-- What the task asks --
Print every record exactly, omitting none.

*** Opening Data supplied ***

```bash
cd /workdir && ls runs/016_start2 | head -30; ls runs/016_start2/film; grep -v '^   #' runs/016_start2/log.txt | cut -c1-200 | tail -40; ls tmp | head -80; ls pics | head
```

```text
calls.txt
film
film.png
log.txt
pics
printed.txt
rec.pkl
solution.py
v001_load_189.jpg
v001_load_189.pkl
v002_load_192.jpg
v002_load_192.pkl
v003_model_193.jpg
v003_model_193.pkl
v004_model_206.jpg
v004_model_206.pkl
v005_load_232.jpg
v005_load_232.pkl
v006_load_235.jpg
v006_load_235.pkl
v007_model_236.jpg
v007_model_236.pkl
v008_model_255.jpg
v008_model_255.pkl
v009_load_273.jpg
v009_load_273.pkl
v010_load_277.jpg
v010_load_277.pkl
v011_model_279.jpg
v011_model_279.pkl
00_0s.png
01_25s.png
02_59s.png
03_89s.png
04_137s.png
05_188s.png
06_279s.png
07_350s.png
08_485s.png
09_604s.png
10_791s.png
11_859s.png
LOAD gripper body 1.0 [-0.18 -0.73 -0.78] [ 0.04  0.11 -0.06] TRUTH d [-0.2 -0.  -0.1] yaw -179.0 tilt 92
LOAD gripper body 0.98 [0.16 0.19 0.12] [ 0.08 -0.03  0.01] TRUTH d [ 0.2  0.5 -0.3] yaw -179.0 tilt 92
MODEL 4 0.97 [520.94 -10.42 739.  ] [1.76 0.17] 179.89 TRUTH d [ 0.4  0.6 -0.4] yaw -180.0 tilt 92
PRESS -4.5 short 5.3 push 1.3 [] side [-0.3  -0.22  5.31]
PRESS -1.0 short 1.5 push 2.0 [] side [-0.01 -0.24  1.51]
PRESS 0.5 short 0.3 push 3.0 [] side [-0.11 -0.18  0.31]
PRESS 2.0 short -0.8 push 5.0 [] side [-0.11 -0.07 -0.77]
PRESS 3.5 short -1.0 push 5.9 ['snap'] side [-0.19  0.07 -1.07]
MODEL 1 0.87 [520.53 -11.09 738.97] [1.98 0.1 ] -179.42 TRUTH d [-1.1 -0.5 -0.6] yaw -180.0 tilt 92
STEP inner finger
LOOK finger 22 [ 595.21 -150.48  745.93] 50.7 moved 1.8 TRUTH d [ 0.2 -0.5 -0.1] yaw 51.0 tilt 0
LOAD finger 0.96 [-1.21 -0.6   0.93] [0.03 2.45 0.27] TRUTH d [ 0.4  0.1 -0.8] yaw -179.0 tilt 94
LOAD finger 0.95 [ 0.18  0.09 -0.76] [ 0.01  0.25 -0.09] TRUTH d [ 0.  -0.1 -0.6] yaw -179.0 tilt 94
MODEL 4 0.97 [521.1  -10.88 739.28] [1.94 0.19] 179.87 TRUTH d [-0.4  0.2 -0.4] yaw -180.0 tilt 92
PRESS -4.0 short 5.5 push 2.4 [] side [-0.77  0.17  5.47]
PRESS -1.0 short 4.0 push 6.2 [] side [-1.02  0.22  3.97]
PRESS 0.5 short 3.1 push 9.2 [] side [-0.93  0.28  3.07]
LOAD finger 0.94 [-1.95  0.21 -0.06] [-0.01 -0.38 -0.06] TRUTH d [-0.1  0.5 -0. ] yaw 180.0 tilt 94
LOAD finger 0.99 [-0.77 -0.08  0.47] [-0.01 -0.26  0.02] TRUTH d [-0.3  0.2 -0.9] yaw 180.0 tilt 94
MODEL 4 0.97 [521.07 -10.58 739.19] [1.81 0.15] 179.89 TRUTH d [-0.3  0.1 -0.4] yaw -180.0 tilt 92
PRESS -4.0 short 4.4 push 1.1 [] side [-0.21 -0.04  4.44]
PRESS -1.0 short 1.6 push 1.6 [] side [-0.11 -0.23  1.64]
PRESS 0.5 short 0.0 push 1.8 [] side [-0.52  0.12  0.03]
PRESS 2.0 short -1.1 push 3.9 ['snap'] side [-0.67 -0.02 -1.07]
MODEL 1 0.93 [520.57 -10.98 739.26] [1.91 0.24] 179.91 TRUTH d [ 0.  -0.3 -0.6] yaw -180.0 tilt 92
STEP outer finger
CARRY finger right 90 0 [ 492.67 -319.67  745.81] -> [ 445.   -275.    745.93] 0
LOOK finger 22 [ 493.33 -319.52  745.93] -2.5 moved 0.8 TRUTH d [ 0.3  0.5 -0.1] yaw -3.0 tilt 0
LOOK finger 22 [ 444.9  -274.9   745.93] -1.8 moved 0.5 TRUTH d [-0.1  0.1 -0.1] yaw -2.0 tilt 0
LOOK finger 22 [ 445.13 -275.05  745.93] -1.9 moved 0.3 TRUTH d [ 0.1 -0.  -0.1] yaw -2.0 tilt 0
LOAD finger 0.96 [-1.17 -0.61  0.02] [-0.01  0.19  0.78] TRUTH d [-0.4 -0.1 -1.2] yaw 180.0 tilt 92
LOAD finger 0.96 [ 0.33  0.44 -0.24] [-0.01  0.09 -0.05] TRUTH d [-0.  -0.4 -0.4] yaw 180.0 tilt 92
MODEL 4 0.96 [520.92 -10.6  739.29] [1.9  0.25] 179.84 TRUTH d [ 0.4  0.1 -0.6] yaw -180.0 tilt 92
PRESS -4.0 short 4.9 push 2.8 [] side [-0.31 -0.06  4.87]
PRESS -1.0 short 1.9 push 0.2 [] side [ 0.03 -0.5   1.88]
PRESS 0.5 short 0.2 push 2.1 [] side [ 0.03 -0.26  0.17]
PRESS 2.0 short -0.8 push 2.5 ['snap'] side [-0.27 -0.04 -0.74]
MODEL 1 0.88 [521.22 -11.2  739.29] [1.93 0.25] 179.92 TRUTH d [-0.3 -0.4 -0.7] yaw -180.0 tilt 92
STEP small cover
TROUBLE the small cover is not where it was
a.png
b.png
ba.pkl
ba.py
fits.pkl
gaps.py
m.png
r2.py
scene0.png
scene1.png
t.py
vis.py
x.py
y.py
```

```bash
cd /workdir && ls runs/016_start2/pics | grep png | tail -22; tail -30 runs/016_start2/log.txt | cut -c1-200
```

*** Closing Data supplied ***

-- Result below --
```bash
cd /workdir && ls runs/016_start2 | head -30; ls runs/016_start2/film; grep -v '^   #' runs/016_start2/log.txt | cut -c1-200 | tail -40; ls tmp | head -80; ls pics | head
```

```text
calls.txt
film
film.png
log.txt
pics
printed.txt
rec.pkl
solution.py
v001_load_189.jpg
v001_load_189.pkl
v002_load_192.jpg
v002_load_192.pkl
v003_model_193.jpg
v003_model_193.pkl
v004_model_206.jpg
v004_model_206.pkl
v005_load_232.jpg
v005_load_232.pkl
v006_load_235.jpg
v006_load_235.pkl
v007_model_236.jpg
v007_model_236.pkl
v008_model_255.jpg
v008_model_255.pkl
v009_load_273.jpg
v009_load_273.pkl
v010_load_277.jpg
v010_load_277.pkl
v011_model_279.jpg
v011_model_279.pkl
00_0s.png
01_25s.png
02_59s.png
03_89s.png
04_137s.png
05_188s.png
06_279s.png
07_350s.png
08_485s.png
09_604s.png
10_791s.png
11_859s.png
LOAD gripper body 1.0 [-0.18 -0.73 -0.78] [ 0.04  0.11 -0.06] TRUTH d [-0.2 -0.  -0.1] yaw -179.0 tilt 92
LOAD gripper body 0.98 [0.16 0.19 0.12] [ 0.08 -0.03  0.01] TRUTH d [ 0.2  0.5 -0.3] yaw -179.0 tilt 92
MODEL 4 0.97 [520.94 -10.42 739.  ] [1.76 0.17] 179.89 TRUTH d [ 0.4  0.6 -0.4] yaw -180.0 tilt 92
PRESS -4.5 short 5.3 push 1.3 [] side [-0.3  -0.22  5.31]
PRESS -1.0 short 1.5 push 2.0 [] side [-0.01 -0.24  1.51]
PRESS 0.5 short 0.3 push 3.0 [] side [-0.11 -0.18  0.31]
PRESS 2.0 short -0.8 push 5.0 [] side [-0.11 -0.07 -0.77]
PRESS 3.5 short -1.0 push 5.9 ['snap'] side [-0.19  0.07 -1.07]
MODEL 1 0.87 [520.53 -11.09 738.97] [1.98 0.1 ] -179.42 TRUTH d [-1.1 -0.5 -0.6] yaw -180.0 tilt 92
STEP inner finger
LOOK finger 22 [ 595.21 -150.48  745.93] 50.7 moved 1.8 TRUTH d [ 0.2 -0.5 -0.1] yaw 51.0 tilt 0
LOAD finger 0.96 [-1.21 -0.6   0.93] [0.03 2.45 0.27] TRUTH d [ 0.4  0.1 -0.8] yaw -179.0 tilt 94
LOAD finger 0.95 [ 0.18  0.09 -0.76] [ 0.01  0.25 -0.09] TRUTH d [ 0.  -0.1 -0.6] yaw -179.0 tilt 94
MODEL 4 0.97 [521.1  -10.88 739.28] [1.94 0.19] 179.87 TRUTH d [-0.4  0.2 -0.4] yaw -180.0 tilt 92
PRESS -4.0 short 5.5 push 2.4 [] side [-0.77  0.17  5.47]
PRESS -1.0 short 4.0 push 6.2 [] side [-1.02  0.22  3.97]
PRESS 0.5 short 3.1 push 9.2 [] side [-0.93  0.28  3.07]
LOAD finger 0.94 [-1.95  0.21 -0.06] [-0.01 -0.38 -0.06] TRUTH d [-0.1  0.5 -0. ] yaw 180.0 tilt 94
LOAD finger 0.99 [-0.77 -0.08  0.47] [-0.01 -0.26  0.02] TRUTH d [-0.3  0.2 -0.9] yaw 180.0 tilt 94
MODEL 4 0.97 [521.07 -10.58 739.19] [1.81 0.15] 179.89 TRUTH d [-0.3  0.1 -0.4] yaw -180.0 tilt 92
PRESS -4.0 short 4.4 push 1.1 [] side [-0.21 -0.04  4.44]
PRESS -1.0 short 1.6 push 1.6 [] side [-0.11 -0.23  1.64]
PRESS 0.5 short 0.0 push 1.8 [] side [-0.52  0.12  0.03]
PRESS 2.0 short -1.1 push 3.9 ['snap'] side [-0.67 -0.02 -1.07]
MODEL 1 0.93 [520.57 -10.98 739.26] [1.91 0.24] 179.91 TRUTH d [ 0.  -0.3 -0.6] yaw -180.0 tilt 92
STEP outer finger
CARRY finger right 90 0 [ 492.67 -319.67  745.81] -> [ 445.   -275.    745.93] 0
LOOK finger 22 [ 493.33 -319.52  745.93] -2.5 moved 0.8 TRUTH d [ 0.3  0.5 -0.1] yaw -3.0 tilt 0
LOOK finger 22 [ 444.9  -274.9   745.93] -1.8 moved 0.5 TRUTH d [-0.1  0.1 -0.1] yaw -2.0 tilt 0
LOOK finger 22 [ 445.13 -275.05  745.93] -1.9 moved 0.3 TRUTH d [ 0.1 -0.  -0.1] yaw -2.0 tilt 0
LOAD finger 0.96 [-1.17 -0.61  0.02] [-0.01  0.19  0.78] TRUTH d [-0.4 -0.1 -1.2] yaw 180.0 tilt 92
LOAD finger 0.96 [ 0.33  0.44 -0.24] [-0.01  0.09 -0.05] TRUTH d [-0.  -0.4 -0.4] yaw 180.0 tilt 92
MODEL 4 0.96 [520.92 -10.6  739.29] [1.9  0.25] 179.84 TRUTH d [ 0.4  0.1 -0.6] yaw -180.0 tilt 92
PRESS -4.0 short 4.9 push 2.8 [] side [-0.31 -0.06  4.87]
PRESS -1.0 short 1.9 push 0.2 [] side [ 0.03 -0.5   1.88]
PRESS 0.5 short 0.2 push 2.1 [] side [ 0.03 -0.26  0.17]
PRESS 2.0 short -0.8 push 2.5 ['snap'] side [-0.27 -0.04 -0.74]
MODEL 1 0.88 [521.22 -11.2  739.29] [1.93 0.25] 179.92 TRUTH d [-0.3 -0.4 -0.7] yaw -180.0 tilt 92
STEP small cover
TROUBLE the small cover is not where it was
a.png
b.png
ba.pkl
ba.py
fits.pkl
gaps.py
m.png
r2.py
scene0.png
scene1.png
t.py
vis.py
x.py
y.py
```

```bash
cd /workdir && ls runs/016_start2/pics | grep png | tail -22; tail -30 runs/016_start2/log.txt | cut -c1-200
```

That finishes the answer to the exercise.